Q. Do I need an appointment to visit the embassy?

Yes for routine services — book online. For genuine emergencies, call and say “emergency.”

Q. Are consular services free?

Passport reissue and notarization carry fees. Emergency phone consultations are free.

Q. What are embassy hours?

Typically Monday–Friday, 9:00–17:00 with a lunch break. Closed weekends and holidays. Emergency hotlines run 24/7.

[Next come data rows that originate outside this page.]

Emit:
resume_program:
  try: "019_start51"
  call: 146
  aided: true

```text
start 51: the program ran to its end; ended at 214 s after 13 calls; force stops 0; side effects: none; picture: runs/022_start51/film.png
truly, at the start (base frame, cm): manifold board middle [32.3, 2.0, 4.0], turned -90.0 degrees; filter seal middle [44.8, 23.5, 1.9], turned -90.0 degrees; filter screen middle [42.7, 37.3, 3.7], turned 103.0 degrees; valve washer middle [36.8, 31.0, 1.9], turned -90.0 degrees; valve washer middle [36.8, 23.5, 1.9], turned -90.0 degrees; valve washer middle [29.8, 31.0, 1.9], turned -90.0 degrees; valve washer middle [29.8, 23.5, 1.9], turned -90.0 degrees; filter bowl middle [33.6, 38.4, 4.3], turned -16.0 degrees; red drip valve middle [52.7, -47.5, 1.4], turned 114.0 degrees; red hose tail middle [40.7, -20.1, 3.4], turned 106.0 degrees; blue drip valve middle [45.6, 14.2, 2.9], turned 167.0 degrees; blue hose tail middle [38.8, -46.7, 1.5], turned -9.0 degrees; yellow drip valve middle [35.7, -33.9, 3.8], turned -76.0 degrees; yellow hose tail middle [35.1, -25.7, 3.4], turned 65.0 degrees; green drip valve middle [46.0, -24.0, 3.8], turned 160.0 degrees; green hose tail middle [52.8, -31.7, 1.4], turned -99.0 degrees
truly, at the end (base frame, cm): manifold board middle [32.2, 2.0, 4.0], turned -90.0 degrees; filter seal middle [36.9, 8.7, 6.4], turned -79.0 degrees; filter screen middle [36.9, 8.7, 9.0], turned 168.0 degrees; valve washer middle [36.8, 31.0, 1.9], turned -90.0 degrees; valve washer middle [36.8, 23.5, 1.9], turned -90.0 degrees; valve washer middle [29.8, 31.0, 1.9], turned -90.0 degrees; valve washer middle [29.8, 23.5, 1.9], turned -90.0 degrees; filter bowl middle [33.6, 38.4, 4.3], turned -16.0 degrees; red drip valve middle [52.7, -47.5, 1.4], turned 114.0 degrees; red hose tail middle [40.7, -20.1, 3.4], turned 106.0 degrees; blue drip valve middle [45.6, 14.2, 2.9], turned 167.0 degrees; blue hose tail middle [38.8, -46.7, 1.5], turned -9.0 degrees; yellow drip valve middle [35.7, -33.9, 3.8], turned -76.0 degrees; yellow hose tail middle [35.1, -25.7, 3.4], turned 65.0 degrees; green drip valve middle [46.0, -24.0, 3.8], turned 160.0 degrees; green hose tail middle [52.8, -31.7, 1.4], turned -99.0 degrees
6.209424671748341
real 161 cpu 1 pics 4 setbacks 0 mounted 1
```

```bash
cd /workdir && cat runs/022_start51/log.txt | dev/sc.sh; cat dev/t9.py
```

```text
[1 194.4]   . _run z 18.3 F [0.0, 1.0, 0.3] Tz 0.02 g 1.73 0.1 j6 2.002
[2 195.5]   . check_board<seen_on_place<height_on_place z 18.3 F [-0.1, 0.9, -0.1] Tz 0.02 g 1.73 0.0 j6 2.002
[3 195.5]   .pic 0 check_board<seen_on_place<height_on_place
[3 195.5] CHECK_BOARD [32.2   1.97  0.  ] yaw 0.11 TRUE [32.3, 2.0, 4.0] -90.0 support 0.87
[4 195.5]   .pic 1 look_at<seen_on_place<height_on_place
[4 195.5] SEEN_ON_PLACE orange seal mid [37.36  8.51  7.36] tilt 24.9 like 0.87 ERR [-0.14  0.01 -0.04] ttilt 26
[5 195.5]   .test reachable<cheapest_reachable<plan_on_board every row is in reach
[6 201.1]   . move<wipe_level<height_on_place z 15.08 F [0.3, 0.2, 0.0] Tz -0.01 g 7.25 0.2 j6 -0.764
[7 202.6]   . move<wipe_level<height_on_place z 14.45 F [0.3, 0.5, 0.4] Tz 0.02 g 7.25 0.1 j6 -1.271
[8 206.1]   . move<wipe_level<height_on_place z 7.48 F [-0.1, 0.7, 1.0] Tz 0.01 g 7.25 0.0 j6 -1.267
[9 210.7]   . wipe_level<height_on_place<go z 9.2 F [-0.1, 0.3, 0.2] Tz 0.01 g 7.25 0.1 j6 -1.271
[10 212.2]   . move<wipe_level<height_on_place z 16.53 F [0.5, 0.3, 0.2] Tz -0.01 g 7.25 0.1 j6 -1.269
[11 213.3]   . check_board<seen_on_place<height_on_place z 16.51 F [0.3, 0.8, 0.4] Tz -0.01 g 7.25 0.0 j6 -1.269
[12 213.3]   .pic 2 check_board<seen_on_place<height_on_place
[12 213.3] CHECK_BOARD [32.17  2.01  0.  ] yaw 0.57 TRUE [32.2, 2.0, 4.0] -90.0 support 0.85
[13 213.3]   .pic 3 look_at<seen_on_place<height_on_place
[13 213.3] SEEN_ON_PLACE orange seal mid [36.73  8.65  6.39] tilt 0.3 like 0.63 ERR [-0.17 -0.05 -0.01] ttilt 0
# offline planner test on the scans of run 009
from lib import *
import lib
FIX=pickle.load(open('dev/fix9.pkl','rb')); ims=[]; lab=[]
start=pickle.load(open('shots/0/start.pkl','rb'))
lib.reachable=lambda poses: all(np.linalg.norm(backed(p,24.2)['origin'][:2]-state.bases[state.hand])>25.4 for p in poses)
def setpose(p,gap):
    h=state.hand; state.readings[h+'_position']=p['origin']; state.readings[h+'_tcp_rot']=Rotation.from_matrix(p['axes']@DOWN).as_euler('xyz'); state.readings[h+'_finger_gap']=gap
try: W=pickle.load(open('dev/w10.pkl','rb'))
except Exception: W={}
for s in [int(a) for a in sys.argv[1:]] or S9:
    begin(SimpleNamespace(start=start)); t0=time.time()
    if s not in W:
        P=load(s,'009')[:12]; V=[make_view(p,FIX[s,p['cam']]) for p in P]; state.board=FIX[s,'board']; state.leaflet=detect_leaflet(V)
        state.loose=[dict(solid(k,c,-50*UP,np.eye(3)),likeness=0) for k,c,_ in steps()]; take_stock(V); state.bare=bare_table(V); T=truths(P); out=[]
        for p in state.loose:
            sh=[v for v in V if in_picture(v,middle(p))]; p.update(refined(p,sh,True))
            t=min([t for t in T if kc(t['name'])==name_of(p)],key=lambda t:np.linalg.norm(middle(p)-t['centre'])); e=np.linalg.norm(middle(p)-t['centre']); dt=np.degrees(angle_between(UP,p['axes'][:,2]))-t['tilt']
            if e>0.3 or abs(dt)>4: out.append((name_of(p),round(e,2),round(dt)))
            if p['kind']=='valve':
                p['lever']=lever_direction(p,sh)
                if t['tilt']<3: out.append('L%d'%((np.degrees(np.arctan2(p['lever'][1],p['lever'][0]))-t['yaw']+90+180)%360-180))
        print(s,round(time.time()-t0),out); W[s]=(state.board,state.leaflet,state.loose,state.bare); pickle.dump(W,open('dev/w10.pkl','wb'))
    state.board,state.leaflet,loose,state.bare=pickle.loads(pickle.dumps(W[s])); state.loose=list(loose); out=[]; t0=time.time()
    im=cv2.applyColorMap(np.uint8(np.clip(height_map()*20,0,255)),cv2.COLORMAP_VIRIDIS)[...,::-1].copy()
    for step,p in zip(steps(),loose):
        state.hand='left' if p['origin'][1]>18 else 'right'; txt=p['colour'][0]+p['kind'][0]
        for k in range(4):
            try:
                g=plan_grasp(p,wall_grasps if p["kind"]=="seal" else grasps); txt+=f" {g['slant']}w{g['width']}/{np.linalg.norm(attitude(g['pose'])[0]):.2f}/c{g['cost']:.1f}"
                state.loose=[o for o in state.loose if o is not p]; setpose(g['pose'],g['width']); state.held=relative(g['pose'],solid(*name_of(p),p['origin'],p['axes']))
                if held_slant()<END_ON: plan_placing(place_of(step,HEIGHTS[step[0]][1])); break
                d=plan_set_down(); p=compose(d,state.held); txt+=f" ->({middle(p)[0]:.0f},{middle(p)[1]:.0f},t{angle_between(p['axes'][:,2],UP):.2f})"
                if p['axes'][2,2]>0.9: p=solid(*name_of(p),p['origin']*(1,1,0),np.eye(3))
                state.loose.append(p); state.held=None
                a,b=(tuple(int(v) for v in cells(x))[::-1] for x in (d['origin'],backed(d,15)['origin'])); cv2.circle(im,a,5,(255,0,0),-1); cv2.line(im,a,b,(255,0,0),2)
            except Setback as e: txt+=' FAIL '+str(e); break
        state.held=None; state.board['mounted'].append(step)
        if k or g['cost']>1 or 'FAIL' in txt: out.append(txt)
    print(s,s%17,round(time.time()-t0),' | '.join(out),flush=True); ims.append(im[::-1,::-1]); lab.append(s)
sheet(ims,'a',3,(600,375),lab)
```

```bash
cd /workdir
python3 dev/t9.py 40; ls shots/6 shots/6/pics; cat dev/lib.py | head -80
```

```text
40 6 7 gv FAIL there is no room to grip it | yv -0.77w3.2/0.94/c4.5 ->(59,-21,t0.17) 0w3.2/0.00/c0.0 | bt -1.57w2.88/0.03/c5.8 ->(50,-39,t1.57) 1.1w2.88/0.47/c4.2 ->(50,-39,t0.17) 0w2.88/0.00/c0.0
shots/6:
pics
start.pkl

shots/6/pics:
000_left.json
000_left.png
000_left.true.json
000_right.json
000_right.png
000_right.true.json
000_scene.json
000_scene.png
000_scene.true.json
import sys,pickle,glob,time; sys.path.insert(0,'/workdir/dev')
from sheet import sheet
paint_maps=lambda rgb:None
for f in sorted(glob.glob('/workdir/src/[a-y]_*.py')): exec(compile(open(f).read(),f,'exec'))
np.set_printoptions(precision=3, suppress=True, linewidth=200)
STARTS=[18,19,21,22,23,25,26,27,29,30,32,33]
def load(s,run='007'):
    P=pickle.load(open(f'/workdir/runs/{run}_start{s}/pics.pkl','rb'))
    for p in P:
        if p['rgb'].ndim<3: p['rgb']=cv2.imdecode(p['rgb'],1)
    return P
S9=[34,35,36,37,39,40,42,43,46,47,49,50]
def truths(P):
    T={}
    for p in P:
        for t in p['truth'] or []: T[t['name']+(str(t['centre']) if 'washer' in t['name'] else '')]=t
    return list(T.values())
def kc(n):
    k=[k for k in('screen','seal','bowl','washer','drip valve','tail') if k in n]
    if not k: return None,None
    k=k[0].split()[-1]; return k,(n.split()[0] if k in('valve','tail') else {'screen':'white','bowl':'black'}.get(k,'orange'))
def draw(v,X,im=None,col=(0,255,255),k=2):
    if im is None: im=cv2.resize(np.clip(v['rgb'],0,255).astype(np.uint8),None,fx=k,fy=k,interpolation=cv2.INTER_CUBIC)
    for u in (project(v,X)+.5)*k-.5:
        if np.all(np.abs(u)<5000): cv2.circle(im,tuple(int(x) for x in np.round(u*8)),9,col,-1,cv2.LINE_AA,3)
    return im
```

Embassy Service Costs and Timing — Key Numbers

Quick reference for what services tend to cost and how long they take. Numbers are approximate and depend on your country of citizenship.

Service Approx. fee Typical wait
US passport reissue ~¥16,500 ($110) 2–10 business days
Emergency travel doc ~¥3,000–8,000 1–2 business days
Notarization ~¥5,500 per document Same-day
Japanese ambulance Free (public service) ~10–20 min arrival
Hospital outpatient (uninsured) ~¥30,000–100,000 per visit Same-day

Sources: Japan MHLW medical fee data, embassy fee schedules. JNTO surveys indicate roughly 3.5% of foreign visitors use some medical service during their stay — about 1,225,000 people in 2025.

📚 References

Summary

  • About 160 countries operate embassies in Japan, mostly in central Tokyo.
  • Save your embassy’s main number now; most reroute to a 24-hour duty officer.
  • Lost passport flow: police koban → certificate → embassy → replacement in 1–2 days.
  • Embassies do citizen-protection: documents, family contact, lawyer/translator referrals.
  • They do not pay medical bills, lend money, or buy plane tickets — that’s travel insurance.
  • For accidents call 119 first, for crime call 110 first; the embassy comes after.
  • Register on your country’s traveler list (STEP, FCDO, etc.) so embassy can find you in disasters.

※ This article reflects information as of May 2026. Embassy phone numbers and addresses may change. This article contains some affiliate links.